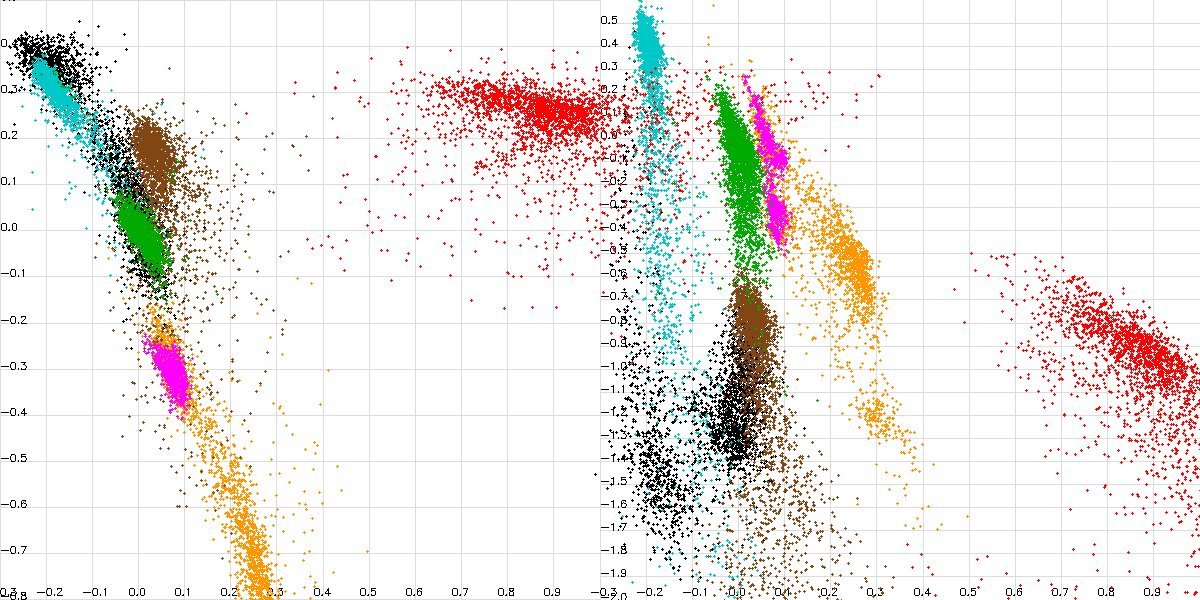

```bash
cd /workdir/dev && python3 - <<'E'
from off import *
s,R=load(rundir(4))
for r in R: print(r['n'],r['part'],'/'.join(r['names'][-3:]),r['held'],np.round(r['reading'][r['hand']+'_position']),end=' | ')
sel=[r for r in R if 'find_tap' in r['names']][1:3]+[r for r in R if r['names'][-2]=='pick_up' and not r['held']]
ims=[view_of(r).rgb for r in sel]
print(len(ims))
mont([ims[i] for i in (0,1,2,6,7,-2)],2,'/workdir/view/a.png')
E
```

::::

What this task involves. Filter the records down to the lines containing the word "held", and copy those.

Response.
for r in R: print(r['n'],r['part'],'/'.join(r['names'][-3:]),r['held'],np.round(r['reading'][r['hand']+'_position']),end=' | ')
sel=[r for r in R if 'find_tap' in r['names']][1:3]+[r for r in R if r['names'][-2]=='pick_up' and not r['held']]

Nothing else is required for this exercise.